Her gasp echoed like a gunshot.
There it was, impossibly huge, mummified by unimaginable eons. It had to have been ancient—she even thought she saw the shadows of long-atrophied eyes, perhaps the last evolutionary step before full blindness. The smell of dust made her sneeze, and as the rasping echoed through the chamber she almost thought she saw the great beast move.
Impossible, of course. It was too long dead to come back, wasn't it? But it looked so… perfect. As if it might come back to life at any moment, perhaps bearing its untold treasure. Or as if a spark might return to those tiny eyes, as if it would turn to gaze full on this puny creature intruding its eternal rest.

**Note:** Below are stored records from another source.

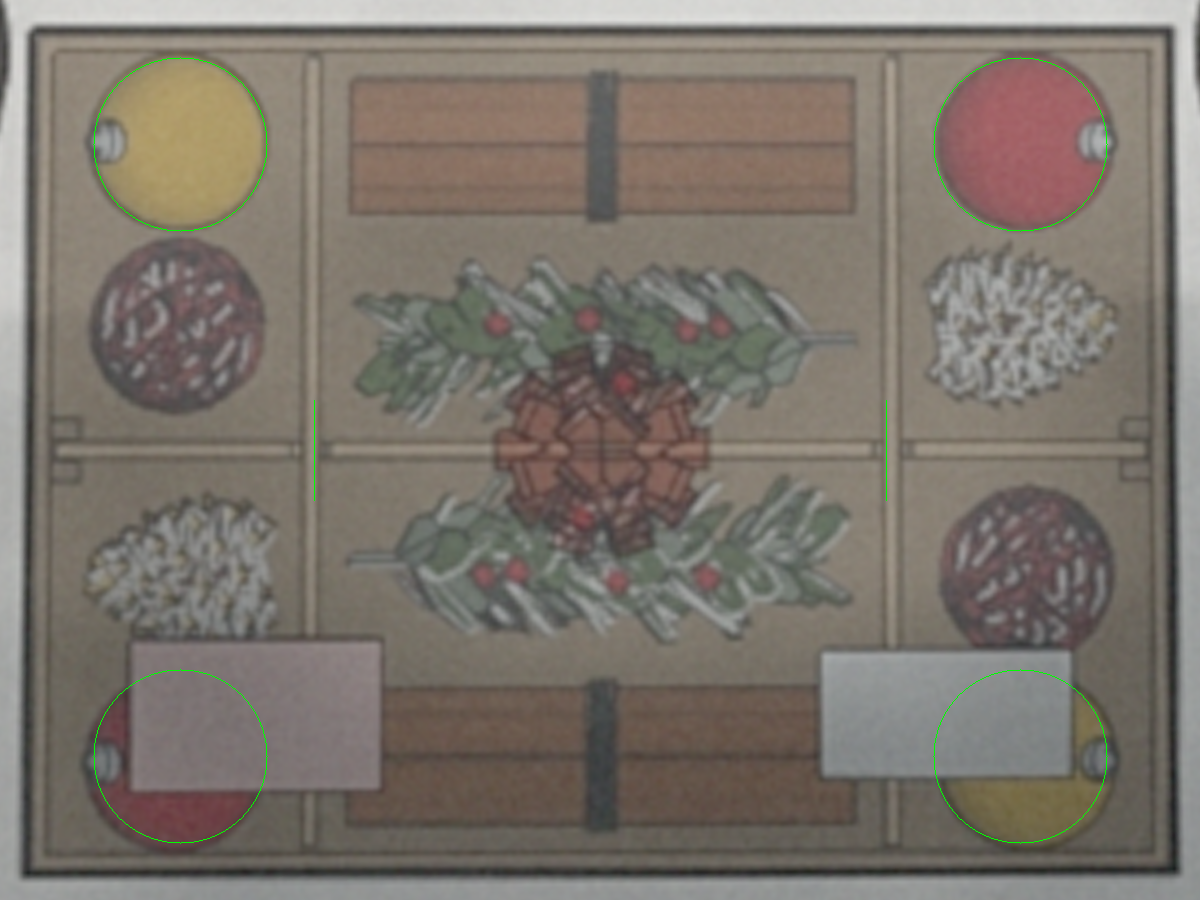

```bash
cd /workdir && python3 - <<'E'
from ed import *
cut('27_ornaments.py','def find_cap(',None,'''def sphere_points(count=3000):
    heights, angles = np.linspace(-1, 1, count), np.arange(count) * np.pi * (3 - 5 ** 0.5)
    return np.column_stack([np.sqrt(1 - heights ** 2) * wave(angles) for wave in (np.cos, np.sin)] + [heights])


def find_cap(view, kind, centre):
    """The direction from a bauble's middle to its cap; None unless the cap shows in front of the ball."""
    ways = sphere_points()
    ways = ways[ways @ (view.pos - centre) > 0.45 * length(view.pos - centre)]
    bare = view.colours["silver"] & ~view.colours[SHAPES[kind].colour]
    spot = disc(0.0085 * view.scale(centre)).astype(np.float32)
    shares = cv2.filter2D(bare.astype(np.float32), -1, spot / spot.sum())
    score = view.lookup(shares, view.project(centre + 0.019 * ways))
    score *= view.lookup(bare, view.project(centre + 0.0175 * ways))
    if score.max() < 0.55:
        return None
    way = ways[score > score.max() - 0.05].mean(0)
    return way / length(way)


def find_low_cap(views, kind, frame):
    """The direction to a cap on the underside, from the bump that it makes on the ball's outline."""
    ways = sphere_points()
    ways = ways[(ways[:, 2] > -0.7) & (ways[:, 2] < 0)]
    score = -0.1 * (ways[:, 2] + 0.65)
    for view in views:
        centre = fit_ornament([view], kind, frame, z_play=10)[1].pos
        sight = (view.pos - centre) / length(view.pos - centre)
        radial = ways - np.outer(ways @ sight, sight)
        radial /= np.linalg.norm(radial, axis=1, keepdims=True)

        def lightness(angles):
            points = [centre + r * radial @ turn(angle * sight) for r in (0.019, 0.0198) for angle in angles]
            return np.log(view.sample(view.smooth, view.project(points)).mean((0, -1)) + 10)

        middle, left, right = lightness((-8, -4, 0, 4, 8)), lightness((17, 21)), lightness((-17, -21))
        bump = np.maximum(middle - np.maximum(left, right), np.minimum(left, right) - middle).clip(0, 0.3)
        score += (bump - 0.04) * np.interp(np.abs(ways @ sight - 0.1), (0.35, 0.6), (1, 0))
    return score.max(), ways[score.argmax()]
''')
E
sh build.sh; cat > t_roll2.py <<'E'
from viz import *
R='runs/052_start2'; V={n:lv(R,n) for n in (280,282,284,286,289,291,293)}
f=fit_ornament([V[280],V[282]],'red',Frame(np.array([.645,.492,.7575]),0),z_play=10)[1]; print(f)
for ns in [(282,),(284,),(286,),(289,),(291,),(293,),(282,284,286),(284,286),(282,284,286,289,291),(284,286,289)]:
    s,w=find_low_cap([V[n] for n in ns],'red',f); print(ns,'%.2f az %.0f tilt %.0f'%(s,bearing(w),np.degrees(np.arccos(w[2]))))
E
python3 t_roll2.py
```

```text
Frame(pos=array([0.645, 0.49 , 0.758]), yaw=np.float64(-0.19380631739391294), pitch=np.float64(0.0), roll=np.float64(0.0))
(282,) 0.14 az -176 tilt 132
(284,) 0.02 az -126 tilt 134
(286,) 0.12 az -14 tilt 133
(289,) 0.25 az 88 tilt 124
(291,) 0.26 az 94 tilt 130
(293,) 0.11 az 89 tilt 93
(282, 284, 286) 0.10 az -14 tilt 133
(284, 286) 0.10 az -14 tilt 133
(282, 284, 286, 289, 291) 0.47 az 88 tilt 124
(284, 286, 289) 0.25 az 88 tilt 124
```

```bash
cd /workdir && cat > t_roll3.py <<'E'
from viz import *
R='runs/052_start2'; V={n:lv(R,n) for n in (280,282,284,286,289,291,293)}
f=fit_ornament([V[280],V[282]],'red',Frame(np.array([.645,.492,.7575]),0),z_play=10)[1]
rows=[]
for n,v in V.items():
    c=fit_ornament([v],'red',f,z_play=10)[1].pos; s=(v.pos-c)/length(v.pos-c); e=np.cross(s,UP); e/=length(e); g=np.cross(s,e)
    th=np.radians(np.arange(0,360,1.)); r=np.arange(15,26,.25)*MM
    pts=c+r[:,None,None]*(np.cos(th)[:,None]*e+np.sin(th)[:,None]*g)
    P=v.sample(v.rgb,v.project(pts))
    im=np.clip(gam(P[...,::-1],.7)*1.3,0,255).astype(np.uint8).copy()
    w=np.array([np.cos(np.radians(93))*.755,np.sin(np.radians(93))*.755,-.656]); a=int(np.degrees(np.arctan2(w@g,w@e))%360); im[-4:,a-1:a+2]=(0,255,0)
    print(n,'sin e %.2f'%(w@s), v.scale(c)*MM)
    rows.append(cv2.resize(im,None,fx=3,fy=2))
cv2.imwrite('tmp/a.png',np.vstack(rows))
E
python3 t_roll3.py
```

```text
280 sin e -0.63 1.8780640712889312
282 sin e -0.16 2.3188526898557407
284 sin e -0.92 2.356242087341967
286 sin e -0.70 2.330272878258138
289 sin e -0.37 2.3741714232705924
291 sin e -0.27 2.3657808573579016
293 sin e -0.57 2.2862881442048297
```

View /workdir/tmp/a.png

Kat turned and ran. And from that day forward, she believed.
…………………………………………………………………………………………………………
The second event happened perhaps a week later.
There were three exits from Moshe Ibrahim's office. One led back into the human level, where Kat had come from, full of light and noise and the hustle and bustle of people. One led through a winding corridor out into the landing crater where occasional ships came and went. And one led deep into the earth, where the only light was the pale phosphorescence of the walls, shadowed by the shrieking, chirring masters of the hive.
A year before, almost to the day, Kat had found herself in this same stone office, at this same stone desk, meeting a man who was all too much flesh and blood. On that day, he had taken her collar off. Today, he was offering her a new one.
Strong, he called her. Pure. And beautiful—as if the feline spots bred into her and the feline grace trained into her were any substitute for real beauty. And then he showed his true colors.
Marriage. He wanted to have children with her. Children, that was the thing. Lots of children. He was a doctor, he could make sure she never fell ill from childbearing, never suffered a single birth pain, as long as she would submit to carrying his seed.
Moshe Ibrahim, the medical genius who had created the slave races—for colonization, he claimed, never for slavery—the man who had used his own genetic code in that creation, wanted to continue his grand experiment. Oh, he made it sound so noble, this man the slaves called "Moses." They could find a new planet, build a new civilization. Just imagine, a race of slaves earning the right to Primacy!
His race. His planet. His people. He never said a word about what those former slaves might want for themselves. About what she might want.
Kat didn't leave the way she had come in. She thought that she had stumbled into the left-hand entrance, the one that would lead her deep into the hive, where she might be safe among the knifelike teeth and eerie song. Instead, she found herself running headlong out into the huge crater. And when she reached the lip of the crater, she kept running.
A long time later, when the tears finally cleared from her eyes, Kat realized she had no idea where she was. Her legs brushed through long, reedy fungus, every step producing a small explosion of spores. Helpless in a sudden coughing fit, she fell into a nest of fire.
On a planet where the dominant species was allergic to light, what seemed the most helpless prey was far from it. Tiny furless mammals huddled in fragile nests—but they had a defense that made them the terror of predators: light.
Fluorescing veins in the rodents' skin seared open. White burned through Kat's eyelids, through the pinpricks of her pupils, ate away the retinal lining like acid.
She never was sure who had found her, or how. Only that the jokes had been right, in a way—after all that practice to be an Elder, she had wandered too far and had turned to stone.